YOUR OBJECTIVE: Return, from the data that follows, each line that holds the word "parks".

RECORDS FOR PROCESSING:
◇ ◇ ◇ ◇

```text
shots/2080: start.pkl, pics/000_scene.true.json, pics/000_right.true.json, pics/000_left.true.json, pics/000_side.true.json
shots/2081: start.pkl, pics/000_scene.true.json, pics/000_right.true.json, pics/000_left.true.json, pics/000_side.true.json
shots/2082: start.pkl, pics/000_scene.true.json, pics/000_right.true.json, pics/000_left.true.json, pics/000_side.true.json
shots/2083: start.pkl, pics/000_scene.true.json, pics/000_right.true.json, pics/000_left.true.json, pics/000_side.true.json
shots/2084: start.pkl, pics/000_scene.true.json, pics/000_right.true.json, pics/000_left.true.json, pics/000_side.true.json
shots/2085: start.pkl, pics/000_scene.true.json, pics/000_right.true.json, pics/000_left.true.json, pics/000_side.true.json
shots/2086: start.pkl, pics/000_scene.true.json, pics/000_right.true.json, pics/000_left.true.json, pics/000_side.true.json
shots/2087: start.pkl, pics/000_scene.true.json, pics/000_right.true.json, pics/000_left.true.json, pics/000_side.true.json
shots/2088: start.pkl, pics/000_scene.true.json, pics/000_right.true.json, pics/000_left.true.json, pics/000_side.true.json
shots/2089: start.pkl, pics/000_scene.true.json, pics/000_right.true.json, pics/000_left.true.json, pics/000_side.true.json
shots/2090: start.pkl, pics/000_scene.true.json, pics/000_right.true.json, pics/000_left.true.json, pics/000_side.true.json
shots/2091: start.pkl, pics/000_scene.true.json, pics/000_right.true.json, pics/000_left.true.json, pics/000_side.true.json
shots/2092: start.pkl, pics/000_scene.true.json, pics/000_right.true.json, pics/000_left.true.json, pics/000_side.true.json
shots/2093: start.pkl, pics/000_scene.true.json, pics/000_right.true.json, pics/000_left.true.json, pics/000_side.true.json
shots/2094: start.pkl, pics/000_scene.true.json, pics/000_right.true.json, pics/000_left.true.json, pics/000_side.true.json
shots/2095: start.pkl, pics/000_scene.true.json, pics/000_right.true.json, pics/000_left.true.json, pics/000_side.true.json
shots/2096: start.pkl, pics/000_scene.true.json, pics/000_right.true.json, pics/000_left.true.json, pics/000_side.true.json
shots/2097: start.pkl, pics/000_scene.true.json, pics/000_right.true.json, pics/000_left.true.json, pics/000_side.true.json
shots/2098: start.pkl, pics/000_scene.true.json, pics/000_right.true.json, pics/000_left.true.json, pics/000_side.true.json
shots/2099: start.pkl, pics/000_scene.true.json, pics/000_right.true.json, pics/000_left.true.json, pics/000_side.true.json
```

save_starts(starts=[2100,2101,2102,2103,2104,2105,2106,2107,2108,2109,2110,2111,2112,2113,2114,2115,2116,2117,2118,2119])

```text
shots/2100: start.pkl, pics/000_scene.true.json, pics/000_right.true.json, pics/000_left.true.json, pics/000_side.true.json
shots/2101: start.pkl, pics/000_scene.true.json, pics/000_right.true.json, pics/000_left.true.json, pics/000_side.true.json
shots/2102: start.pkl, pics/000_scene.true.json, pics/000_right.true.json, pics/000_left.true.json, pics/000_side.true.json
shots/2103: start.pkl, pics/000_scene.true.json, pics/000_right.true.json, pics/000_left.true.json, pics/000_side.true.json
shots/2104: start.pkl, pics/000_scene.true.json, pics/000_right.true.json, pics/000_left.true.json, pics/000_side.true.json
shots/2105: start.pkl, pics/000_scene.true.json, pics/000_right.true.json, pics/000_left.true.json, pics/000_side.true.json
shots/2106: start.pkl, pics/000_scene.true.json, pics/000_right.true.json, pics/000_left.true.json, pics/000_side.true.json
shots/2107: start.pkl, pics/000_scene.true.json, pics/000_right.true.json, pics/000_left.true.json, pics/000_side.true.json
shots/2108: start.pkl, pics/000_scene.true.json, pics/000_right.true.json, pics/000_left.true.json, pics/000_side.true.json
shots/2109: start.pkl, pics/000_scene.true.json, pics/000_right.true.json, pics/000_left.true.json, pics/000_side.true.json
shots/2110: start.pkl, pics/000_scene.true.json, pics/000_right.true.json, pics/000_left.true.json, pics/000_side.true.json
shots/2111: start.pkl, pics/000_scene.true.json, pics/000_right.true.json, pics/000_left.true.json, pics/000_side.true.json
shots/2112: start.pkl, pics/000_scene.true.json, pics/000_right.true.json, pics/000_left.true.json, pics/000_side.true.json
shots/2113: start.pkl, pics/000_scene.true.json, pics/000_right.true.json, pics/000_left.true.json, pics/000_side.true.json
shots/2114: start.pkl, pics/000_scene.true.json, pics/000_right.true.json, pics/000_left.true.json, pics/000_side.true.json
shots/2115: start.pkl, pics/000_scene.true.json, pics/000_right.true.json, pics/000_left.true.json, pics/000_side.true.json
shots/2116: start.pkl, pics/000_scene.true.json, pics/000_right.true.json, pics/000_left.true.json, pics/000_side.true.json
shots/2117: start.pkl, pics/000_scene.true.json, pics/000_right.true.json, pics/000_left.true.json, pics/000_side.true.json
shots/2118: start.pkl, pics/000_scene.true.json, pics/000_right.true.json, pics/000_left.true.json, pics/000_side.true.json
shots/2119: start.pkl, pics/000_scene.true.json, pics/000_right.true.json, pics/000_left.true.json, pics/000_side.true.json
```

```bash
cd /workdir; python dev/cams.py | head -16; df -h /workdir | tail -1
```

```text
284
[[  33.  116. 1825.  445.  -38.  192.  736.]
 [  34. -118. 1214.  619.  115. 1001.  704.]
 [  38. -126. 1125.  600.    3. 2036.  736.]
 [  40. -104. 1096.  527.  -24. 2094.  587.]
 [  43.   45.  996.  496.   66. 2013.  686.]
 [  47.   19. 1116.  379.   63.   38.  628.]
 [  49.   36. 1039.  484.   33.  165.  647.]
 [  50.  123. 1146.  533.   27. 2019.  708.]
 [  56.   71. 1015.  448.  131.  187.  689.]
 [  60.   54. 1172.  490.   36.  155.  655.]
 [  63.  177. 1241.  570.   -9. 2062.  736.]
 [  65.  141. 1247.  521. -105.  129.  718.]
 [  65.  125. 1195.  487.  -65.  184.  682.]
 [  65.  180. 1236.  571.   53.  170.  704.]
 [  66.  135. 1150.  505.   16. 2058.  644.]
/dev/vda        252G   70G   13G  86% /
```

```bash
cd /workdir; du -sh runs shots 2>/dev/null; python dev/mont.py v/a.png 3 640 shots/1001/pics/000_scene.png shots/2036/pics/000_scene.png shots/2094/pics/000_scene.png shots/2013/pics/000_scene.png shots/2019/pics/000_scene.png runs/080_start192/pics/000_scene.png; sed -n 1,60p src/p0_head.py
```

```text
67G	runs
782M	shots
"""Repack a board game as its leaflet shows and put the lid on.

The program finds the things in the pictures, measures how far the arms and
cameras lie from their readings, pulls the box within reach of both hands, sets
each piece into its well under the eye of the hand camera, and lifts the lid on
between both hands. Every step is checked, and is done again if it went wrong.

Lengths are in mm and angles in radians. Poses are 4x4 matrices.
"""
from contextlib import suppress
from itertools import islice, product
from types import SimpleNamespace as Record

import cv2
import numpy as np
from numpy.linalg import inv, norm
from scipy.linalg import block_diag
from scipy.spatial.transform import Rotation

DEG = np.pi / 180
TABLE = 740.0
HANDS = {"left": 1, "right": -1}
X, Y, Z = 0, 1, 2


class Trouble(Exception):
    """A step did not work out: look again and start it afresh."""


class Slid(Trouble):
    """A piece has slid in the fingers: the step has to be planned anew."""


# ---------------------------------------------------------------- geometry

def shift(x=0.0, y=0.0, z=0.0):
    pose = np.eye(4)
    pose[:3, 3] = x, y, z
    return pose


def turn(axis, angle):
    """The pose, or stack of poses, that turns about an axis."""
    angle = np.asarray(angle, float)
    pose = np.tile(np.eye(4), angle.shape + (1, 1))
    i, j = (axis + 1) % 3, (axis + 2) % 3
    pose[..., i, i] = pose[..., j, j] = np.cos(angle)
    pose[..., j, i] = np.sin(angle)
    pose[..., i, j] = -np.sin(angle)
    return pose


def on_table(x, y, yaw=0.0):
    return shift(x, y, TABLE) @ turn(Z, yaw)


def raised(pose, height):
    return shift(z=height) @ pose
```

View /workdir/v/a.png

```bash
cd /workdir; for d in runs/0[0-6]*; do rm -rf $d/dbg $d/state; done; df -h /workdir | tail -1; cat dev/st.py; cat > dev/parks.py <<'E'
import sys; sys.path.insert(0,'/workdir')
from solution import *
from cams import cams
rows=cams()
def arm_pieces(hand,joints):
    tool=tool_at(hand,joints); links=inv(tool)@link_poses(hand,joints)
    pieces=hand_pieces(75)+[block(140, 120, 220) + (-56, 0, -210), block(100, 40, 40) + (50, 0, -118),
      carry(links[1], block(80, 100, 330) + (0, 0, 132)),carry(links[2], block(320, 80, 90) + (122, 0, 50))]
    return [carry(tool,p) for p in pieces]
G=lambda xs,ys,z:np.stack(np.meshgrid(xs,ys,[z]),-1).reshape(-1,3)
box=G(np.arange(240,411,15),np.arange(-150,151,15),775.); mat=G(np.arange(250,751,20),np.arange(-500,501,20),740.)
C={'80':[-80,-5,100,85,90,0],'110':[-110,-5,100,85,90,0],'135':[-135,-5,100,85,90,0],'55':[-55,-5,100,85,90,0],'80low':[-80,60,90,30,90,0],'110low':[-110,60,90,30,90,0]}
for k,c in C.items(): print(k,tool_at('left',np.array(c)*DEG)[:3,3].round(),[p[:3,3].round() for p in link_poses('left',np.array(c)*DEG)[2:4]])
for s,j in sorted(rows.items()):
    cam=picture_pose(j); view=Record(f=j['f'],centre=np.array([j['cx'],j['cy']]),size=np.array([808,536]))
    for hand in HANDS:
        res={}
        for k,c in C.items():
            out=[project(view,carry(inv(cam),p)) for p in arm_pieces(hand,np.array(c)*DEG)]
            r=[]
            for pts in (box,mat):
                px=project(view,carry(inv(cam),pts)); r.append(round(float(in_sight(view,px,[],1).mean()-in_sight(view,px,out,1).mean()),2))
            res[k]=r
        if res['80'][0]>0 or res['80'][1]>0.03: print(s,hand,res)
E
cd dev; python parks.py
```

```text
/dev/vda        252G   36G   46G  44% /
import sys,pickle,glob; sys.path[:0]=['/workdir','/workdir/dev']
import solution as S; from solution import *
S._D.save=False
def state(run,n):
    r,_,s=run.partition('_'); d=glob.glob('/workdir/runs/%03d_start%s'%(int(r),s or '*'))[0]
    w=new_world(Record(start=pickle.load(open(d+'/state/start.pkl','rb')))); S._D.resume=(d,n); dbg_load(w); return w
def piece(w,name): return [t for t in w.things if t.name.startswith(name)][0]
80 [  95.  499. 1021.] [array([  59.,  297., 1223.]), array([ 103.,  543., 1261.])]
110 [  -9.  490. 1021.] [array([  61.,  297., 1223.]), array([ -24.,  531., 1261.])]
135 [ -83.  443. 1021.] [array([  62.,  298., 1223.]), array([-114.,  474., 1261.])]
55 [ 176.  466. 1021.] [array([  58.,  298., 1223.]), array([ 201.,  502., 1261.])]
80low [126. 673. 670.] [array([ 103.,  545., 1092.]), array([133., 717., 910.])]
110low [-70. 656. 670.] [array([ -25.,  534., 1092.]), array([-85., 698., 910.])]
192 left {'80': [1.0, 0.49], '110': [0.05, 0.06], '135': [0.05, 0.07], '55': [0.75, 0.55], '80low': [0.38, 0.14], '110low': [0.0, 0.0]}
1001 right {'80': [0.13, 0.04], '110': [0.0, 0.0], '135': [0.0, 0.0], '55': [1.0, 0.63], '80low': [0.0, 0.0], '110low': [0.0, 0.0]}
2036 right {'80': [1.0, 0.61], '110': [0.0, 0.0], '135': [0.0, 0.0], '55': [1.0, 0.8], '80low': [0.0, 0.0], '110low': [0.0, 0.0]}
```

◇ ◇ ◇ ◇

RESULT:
cd /workdir; for d in runs/0[0-6]*; do rm -rf $d/dbg $d/state; done; df -h /workdir | tail -1; cat dev/st.py; cat > dev/parks.py <<'E'
cd dev; python parks.py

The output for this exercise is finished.